Tuesday, August 12, 2014

Coming-of-age



Hermann Hesse ( 1877 – 1962 ) was a German poet, novelist, and painter. His best-known works include
Steppenwolf, Siddhartha, and The Glass Bead Game *, each of which explores an individual's search for authenticity, self-knowledge and spirituality. In 1946, he received the Nobel Prize in Literature.
Demian had a strong and enduring influence on the generation of home-returners from the First World War.; similarly, The Glass Bead Game, with its disciplined intellectual world of Castalia and the powers of mediation and humanity, captivated Germans' longing for a new order amid the chaos of a broken nation following the loss in Second World War.

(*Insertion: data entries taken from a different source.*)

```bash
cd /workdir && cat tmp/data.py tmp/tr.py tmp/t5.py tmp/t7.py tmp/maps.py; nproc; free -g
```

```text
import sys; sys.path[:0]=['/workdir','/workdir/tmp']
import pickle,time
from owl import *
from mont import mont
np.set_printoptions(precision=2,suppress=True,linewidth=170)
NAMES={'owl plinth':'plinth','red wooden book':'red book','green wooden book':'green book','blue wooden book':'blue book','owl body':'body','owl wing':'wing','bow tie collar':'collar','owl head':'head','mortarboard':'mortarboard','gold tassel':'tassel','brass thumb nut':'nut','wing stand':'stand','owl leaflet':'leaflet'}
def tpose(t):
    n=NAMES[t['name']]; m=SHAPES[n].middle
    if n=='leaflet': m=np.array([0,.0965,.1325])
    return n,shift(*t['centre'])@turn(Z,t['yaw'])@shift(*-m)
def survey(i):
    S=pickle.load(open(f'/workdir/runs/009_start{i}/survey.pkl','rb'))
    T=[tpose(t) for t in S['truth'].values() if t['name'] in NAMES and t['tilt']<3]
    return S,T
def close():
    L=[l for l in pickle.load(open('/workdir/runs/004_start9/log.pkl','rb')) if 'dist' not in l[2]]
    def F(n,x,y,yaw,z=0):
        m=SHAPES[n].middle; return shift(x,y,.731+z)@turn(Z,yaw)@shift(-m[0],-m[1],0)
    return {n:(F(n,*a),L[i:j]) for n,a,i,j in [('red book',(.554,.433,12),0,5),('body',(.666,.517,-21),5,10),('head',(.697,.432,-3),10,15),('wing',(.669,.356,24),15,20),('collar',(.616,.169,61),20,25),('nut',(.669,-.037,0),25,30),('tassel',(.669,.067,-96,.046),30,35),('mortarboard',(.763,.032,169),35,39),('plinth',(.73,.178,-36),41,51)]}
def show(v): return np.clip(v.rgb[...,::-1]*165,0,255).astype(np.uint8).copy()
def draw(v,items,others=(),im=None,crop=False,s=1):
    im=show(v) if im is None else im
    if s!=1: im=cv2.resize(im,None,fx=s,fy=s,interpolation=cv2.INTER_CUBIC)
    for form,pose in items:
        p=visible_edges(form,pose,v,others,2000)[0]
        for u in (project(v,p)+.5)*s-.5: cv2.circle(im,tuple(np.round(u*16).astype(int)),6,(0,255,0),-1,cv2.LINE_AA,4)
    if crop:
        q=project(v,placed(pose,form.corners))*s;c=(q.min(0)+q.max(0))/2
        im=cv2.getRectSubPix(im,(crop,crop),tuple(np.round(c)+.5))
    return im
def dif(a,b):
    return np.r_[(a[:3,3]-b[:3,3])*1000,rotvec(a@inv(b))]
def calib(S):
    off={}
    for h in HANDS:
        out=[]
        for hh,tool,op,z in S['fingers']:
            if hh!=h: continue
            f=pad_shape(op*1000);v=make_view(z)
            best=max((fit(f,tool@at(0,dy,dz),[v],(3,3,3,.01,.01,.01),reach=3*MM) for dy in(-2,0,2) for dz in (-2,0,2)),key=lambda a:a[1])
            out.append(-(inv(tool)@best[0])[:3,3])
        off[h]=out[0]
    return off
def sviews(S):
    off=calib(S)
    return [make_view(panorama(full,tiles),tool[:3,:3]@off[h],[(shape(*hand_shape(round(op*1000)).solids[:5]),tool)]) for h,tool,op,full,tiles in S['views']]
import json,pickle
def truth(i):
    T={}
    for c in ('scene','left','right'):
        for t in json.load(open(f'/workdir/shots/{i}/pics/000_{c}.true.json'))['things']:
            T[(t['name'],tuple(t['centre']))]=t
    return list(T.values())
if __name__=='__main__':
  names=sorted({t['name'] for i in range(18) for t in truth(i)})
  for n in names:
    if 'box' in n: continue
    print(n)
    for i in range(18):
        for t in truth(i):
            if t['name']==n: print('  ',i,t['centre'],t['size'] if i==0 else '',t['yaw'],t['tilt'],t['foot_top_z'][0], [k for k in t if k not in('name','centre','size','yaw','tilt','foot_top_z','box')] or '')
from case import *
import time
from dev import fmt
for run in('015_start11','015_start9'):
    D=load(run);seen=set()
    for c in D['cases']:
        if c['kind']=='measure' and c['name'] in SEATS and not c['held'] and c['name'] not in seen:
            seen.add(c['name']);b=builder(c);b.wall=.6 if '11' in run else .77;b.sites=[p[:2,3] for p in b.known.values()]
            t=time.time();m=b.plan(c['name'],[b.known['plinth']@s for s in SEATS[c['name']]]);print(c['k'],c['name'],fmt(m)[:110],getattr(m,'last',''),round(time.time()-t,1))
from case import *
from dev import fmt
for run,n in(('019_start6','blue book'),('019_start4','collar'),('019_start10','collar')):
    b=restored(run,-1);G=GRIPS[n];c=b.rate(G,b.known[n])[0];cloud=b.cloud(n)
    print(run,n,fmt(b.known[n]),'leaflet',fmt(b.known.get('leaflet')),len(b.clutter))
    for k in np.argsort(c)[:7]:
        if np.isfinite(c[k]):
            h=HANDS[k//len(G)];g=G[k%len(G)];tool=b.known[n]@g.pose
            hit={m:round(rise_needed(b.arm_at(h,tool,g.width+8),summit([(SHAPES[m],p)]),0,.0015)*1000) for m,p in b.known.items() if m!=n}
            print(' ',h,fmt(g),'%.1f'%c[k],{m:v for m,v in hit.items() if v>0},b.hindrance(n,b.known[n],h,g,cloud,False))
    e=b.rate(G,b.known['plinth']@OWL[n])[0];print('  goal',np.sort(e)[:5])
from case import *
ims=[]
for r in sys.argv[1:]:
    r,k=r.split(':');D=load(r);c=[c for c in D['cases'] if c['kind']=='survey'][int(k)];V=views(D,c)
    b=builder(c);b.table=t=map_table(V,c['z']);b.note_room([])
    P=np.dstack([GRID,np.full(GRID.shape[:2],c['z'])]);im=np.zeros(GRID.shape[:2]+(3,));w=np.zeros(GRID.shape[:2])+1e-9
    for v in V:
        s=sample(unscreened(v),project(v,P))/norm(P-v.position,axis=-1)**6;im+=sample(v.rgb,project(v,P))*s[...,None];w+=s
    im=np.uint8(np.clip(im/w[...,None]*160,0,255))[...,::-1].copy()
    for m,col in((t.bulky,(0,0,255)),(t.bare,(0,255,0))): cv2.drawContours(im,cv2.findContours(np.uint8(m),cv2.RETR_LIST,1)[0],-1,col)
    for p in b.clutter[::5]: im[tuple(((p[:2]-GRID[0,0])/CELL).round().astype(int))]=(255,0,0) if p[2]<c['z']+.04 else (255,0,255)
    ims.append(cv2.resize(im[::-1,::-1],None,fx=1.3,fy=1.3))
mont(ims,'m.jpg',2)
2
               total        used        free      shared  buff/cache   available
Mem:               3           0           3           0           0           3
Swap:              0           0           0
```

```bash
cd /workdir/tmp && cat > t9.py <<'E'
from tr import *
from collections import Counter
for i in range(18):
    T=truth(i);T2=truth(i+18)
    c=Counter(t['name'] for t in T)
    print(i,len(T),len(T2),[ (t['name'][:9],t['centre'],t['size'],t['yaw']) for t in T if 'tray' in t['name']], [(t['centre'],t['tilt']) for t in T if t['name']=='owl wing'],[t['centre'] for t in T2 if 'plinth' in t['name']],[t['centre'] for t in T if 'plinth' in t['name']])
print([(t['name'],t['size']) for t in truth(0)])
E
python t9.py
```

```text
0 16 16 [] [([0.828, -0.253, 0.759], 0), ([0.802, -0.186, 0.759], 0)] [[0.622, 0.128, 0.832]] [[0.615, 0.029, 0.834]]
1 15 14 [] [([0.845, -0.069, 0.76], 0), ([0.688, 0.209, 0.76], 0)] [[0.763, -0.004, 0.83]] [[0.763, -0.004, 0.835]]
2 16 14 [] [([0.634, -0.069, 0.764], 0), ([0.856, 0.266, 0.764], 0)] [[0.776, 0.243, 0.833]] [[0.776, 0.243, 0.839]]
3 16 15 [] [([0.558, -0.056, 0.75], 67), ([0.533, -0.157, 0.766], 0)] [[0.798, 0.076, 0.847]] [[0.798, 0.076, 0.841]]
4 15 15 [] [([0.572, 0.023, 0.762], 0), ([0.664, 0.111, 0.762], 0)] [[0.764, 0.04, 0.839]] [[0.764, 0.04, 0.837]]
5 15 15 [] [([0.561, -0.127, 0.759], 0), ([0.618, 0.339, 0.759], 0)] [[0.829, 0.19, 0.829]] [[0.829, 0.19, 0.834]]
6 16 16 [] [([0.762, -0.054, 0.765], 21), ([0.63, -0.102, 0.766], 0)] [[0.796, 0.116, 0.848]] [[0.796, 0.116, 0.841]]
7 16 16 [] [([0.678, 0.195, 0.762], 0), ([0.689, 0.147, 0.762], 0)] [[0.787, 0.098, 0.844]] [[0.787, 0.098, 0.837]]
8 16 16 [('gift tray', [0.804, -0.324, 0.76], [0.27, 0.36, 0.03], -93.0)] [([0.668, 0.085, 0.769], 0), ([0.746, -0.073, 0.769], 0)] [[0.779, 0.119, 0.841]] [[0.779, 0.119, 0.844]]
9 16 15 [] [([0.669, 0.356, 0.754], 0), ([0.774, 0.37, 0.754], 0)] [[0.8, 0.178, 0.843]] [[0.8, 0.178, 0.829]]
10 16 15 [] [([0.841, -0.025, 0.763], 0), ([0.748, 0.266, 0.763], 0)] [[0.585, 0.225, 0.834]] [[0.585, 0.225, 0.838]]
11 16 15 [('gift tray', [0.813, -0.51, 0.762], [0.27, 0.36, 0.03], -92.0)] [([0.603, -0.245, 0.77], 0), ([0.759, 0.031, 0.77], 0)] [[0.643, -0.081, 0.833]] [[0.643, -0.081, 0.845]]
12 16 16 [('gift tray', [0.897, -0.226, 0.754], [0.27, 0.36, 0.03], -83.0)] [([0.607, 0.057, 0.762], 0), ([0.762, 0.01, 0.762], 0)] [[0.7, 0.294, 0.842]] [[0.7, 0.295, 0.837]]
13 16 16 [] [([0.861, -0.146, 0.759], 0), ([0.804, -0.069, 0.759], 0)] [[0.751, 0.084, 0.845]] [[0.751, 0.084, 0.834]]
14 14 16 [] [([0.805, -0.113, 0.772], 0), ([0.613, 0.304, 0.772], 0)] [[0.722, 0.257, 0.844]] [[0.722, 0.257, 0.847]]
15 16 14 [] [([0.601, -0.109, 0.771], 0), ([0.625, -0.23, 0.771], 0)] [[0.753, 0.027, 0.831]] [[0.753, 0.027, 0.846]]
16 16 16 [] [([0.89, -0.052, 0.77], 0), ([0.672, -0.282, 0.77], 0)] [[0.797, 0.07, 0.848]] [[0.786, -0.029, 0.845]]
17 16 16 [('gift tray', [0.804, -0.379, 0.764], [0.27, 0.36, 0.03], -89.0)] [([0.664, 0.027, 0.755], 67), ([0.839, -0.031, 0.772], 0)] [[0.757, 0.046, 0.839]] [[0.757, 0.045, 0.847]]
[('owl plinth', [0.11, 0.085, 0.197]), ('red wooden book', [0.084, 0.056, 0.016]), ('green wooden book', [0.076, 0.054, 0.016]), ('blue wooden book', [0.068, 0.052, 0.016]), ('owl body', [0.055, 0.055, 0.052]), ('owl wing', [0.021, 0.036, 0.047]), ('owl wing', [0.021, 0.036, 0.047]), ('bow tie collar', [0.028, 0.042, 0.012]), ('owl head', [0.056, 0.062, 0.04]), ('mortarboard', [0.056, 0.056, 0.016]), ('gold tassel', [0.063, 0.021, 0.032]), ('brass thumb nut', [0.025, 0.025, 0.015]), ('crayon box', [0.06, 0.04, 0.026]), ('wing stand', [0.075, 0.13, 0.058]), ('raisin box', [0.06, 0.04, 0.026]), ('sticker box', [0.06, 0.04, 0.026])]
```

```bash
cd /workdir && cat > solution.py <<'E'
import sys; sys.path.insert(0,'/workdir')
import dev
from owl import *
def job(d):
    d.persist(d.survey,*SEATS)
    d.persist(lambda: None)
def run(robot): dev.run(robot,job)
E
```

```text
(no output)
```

By the time of Hesse's death in 1962, his works were still relatively unknown in the United States. The revival in popularity of Hesse's works has been credited to their association with some of the popular themes of the 1960s counterculture (or hippie) movement. In particular, the quest-for-enlightenment theme of Siddhartha (Hesse's Siddhartha is one of the most popular Western novels set in India), Journey to the East, and Narcissus and Goldmund resonated with those espousing counter-cultural ideals. The "magic theatre" sequences in Steppenwolf were interpreted by some as drug-induced psychedelia, although there is no evidence that Hesse ever took psychedelic drugs or recommended their use.
Beneath the Wheel, his second novel, was published in 1906 and was written while he lived in Gaienhofen on Lake Constance.
The Glass Bead Game  was Hesse's last novel.
Peter Camenzind, published in 1904, was the first novel and contains a number of themes, most notably the individual's search for a unique spiritual and physical identity amidst the backdrops of nature and modern civilization and the role of art in the formation of personal identity.
Beneath the Wheel (Unterm Rad) is a 1906 novel. It is also sometimes titled The Prodigy in English. It severely criticises education that focuses only on students' academic performance.
Demian: The Story of Emil Sinclair's Youth is a Bildungsroman by Hermann Hesse, first published in 1919; Emil Sinclair is a young boy raised in a bourgeois home, amidst what is described as a Scheinwelt, a play on words that means "world of light" as well as "world of illusion".
Siddhartha , written in 1922, deals with the spiritual journey of self-discovery of a man named Siddhartha during the time of the Gautama Buddha.
Steppenwolf (orig. German Der Steppenwolf) was his tenth novel. Originally published in Germany in 1927, it was first translated into English in 1929. Combining autobiographical and psychoanalytic elements, the novel was named after the lonesome wolf of the steppes. The story in large part reflects a profound crisis in Hesse's spiritual world during the 1920s while memorably portraying the protagonist's split between his humanity and his wolf-like aggression and homelessness.
Narcissus and Goldmund (also published as Death and the Lover), 1930, is the story of a young man, Goldmund, who wanders around aimlessly throughout Medieval Germany after leaving a Catholic monastery school in search of what could be described as "the meaning of life", or rather, meaning for his life.
Journey to the East is a short first published in German in 1932 as "Die Morgenlandfahrt". Journey to the East is written from the point of view of a man (in the book called "H. H.") who becomes a member of "The League", a timeless religious sect whose members include famous fictional and real characters, such as Plato, Mozart, Pythagoras, Paul Klee, Don Quixote, Puss in Boots, Tristram Shandy, Baudelaire, Goldmund, a character from Hesse's Narcissus and Goldmund, and the ferryman Vasudeva, a character from Hesse's, Siddhartha. A branch of the group goes on a pilgrimage to "the East" in search of the "ultimate Truth". The narrator speaks of traveling through both time and space, across geography imaginary and real.
The Glass Bead Game, 1943, The Glass Bead Game takes place at an unspecified date centuries into the future. Hesse suggested that he imagined the book's narrator writing around the start of the 25th century. The setting is a fictional province of central Europe called Castalia, which was reserved by political decision for the life of the mind; technology and economic life are kept to a strict minimum. Castalia is home to an austere order of intellectuals with a twofold mission: to run boarding schools for boys, and to nurture and play the Glass Bead Game, whose exact nature remains elusive and whose devotees occupy a special school within Castalia known as Waldzell. The rules of the game are only alluded to—they are so sophisticated that they are not easy to imagine. Playing the game well requires years of hard study of music, mathematics, and cultural history. The game is essentially an abstract synthesis of all arts and sciences. It proceeds by players making deep connections between seemingly unrelated topics. The novel is an example of a bildungsroman ("novel of formation/education/culture"), novel of formation, novel of education, or coming-of-age story)
*also published as Magister Ludi, Latin for "Master of the Game", which is an honorific title awarded to the book's central character. "Magister Ludi" can also be seen as a pun: lud- is a Latin stem meaning both "game" and "school".